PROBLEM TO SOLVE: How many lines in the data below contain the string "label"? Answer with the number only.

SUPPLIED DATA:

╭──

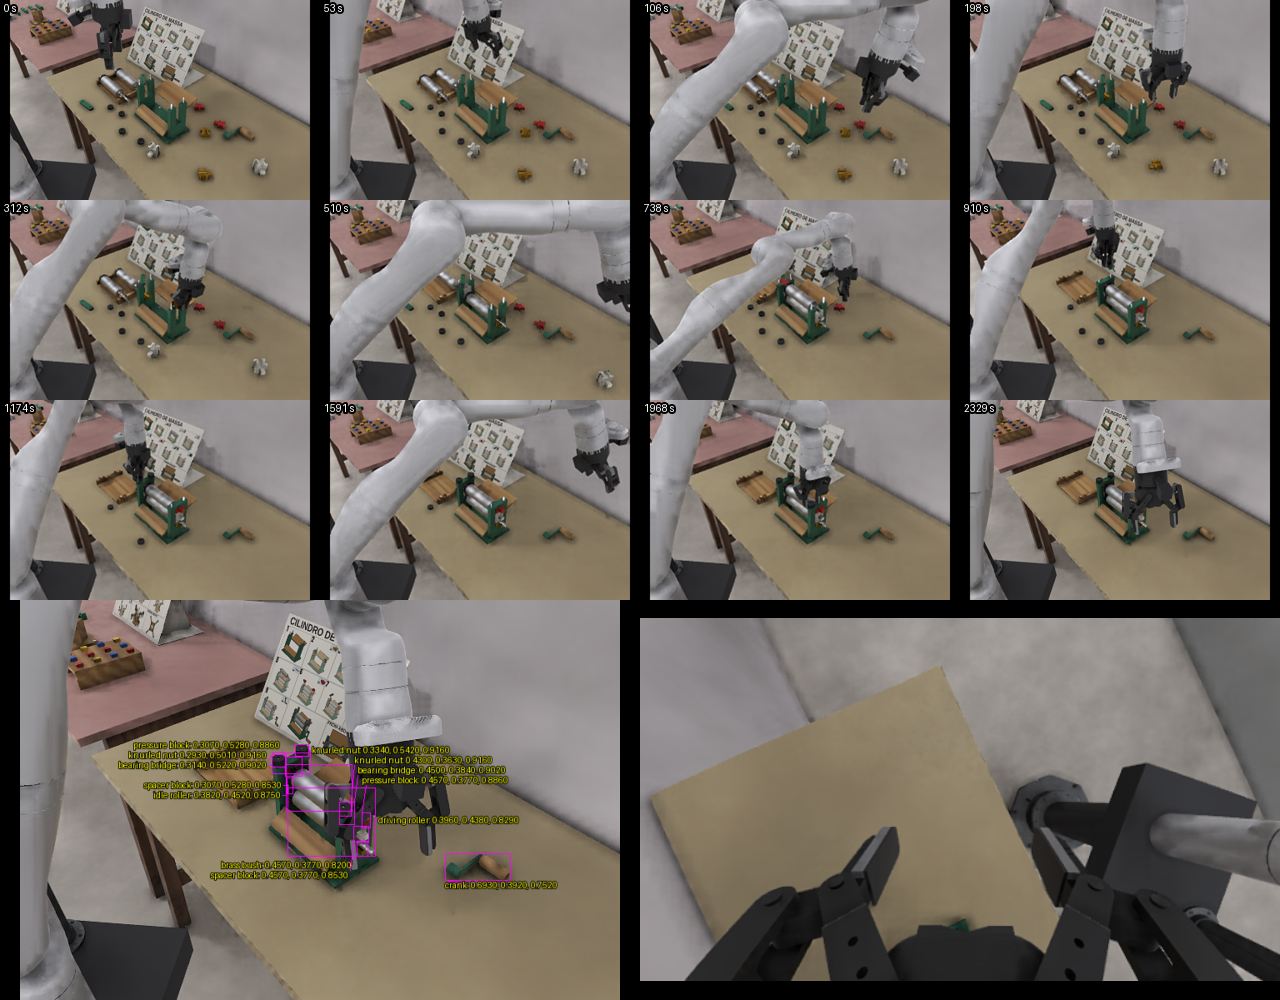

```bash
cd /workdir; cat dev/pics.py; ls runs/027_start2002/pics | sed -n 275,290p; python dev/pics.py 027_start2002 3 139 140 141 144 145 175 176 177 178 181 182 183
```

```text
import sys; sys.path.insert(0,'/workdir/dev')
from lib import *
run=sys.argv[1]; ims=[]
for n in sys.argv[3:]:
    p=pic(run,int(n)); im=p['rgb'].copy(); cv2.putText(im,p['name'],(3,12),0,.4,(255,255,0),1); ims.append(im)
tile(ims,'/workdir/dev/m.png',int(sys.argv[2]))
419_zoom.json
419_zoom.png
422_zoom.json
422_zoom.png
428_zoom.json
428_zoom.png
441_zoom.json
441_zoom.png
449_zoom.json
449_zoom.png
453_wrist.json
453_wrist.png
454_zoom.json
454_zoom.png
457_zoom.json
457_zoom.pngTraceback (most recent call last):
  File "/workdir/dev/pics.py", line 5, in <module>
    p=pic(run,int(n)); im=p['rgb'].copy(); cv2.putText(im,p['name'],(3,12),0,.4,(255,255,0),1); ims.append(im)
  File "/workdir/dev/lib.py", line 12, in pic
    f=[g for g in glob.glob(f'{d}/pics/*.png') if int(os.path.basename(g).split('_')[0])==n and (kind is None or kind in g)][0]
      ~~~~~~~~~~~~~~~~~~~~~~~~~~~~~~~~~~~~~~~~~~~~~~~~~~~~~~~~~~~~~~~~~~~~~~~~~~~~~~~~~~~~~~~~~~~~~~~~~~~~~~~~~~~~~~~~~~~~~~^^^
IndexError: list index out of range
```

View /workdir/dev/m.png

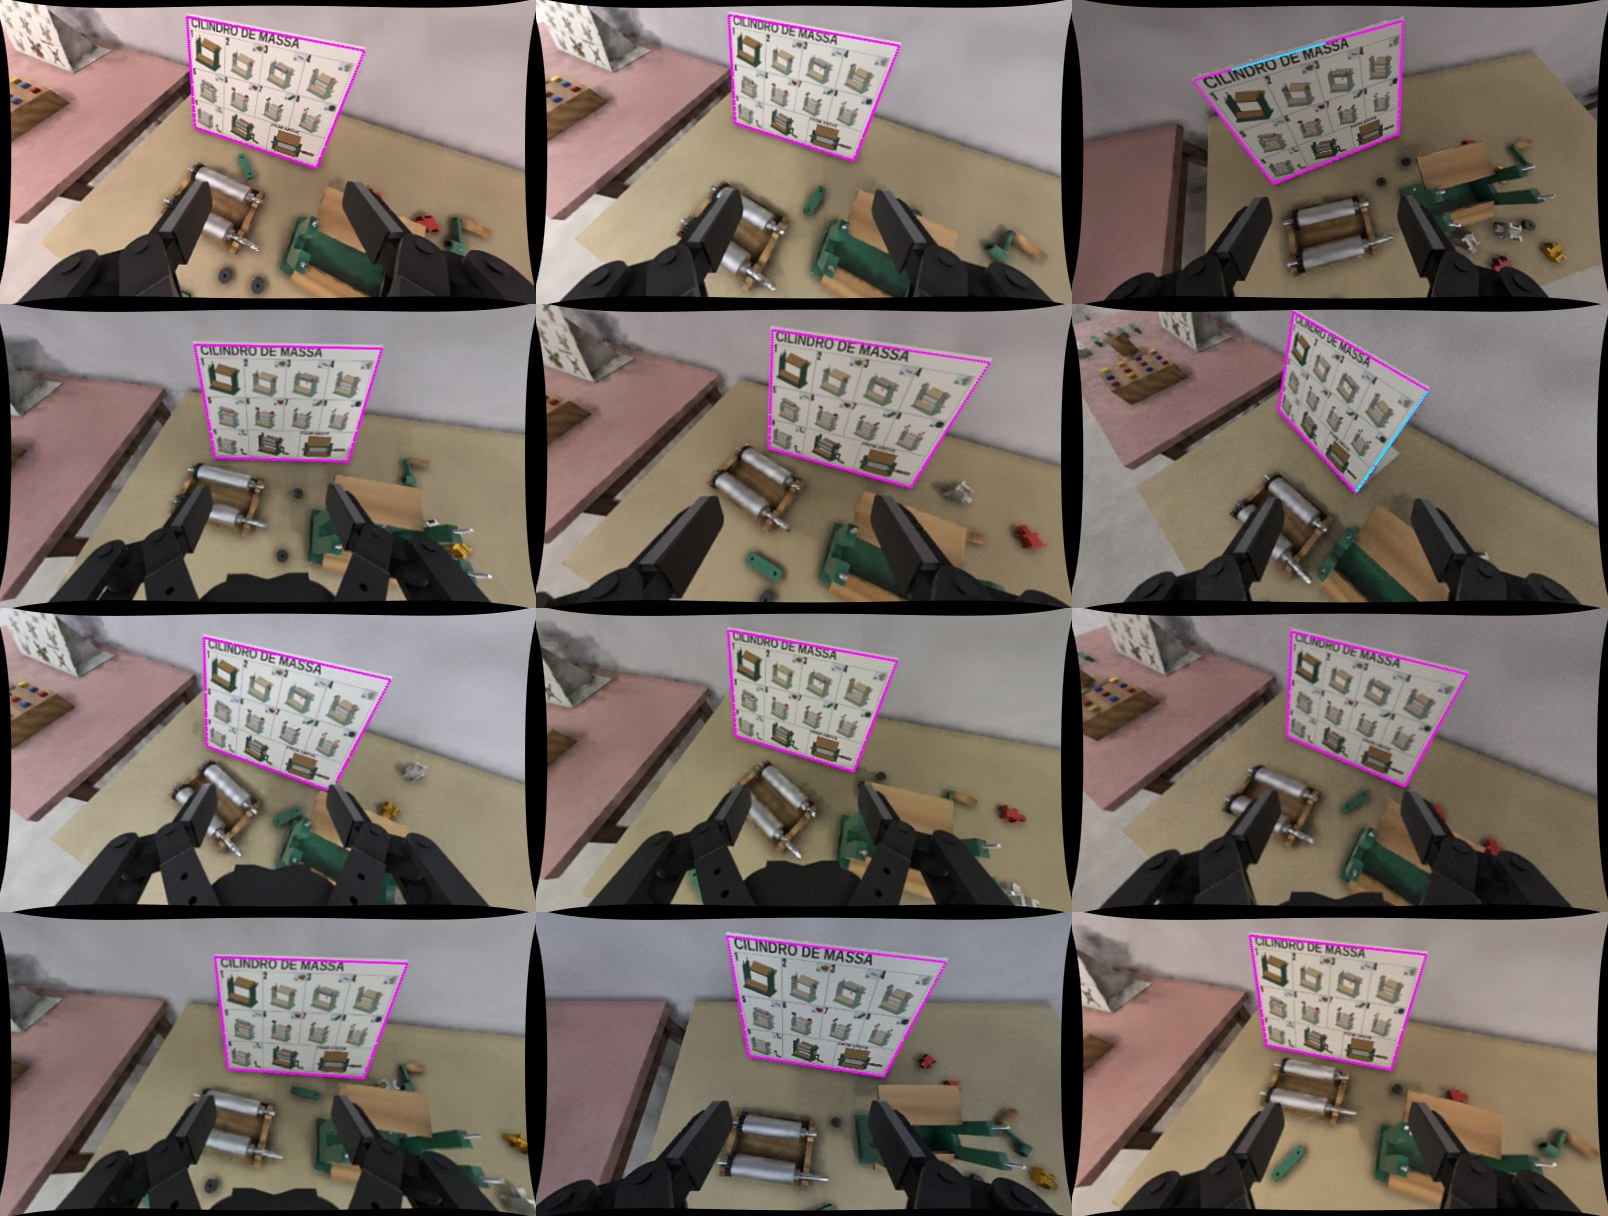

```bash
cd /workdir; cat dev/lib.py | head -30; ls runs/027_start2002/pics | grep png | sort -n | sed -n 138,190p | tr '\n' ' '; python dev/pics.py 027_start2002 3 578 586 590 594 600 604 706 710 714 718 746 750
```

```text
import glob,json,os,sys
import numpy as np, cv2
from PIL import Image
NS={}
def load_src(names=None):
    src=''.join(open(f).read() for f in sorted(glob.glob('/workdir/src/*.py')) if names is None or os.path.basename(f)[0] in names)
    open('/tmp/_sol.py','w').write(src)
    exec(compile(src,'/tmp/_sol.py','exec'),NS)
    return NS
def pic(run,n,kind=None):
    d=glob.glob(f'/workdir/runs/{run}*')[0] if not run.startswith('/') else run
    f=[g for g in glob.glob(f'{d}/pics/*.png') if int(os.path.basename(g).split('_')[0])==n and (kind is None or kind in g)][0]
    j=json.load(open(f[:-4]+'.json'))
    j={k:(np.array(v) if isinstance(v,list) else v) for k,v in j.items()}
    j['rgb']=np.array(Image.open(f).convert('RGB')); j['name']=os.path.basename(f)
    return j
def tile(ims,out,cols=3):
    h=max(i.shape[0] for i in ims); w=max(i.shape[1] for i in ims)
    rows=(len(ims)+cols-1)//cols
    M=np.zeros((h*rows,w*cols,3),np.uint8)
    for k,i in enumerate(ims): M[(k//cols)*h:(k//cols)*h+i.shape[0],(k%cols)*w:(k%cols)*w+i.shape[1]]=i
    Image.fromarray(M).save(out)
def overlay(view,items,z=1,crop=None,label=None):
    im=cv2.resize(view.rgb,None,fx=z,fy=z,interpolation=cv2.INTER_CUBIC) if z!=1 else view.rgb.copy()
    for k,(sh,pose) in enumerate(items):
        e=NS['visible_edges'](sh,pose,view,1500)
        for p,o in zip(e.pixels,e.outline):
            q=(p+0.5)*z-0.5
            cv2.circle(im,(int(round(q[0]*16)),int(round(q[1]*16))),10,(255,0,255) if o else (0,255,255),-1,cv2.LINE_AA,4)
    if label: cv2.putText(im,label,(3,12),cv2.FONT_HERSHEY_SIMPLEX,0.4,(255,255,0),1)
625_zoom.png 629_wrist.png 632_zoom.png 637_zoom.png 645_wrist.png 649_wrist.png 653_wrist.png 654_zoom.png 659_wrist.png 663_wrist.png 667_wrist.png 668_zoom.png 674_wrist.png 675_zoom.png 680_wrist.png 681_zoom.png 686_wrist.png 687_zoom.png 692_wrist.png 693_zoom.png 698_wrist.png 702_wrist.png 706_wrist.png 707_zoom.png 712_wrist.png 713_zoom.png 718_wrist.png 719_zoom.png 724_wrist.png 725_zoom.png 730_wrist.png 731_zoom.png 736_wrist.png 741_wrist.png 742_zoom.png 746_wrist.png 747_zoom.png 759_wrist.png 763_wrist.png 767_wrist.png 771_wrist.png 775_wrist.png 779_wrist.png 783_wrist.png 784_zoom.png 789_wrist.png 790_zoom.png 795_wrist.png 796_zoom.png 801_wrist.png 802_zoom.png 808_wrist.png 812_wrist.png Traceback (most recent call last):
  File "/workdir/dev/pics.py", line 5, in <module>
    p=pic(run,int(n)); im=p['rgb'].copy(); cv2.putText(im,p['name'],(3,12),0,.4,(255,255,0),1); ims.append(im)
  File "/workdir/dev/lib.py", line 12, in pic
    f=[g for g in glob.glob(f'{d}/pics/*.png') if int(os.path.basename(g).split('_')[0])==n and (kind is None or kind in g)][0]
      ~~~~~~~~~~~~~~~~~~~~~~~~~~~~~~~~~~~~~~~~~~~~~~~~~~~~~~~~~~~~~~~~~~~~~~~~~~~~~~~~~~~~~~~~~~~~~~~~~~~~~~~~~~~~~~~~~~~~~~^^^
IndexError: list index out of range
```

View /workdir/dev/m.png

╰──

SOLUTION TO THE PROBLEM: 2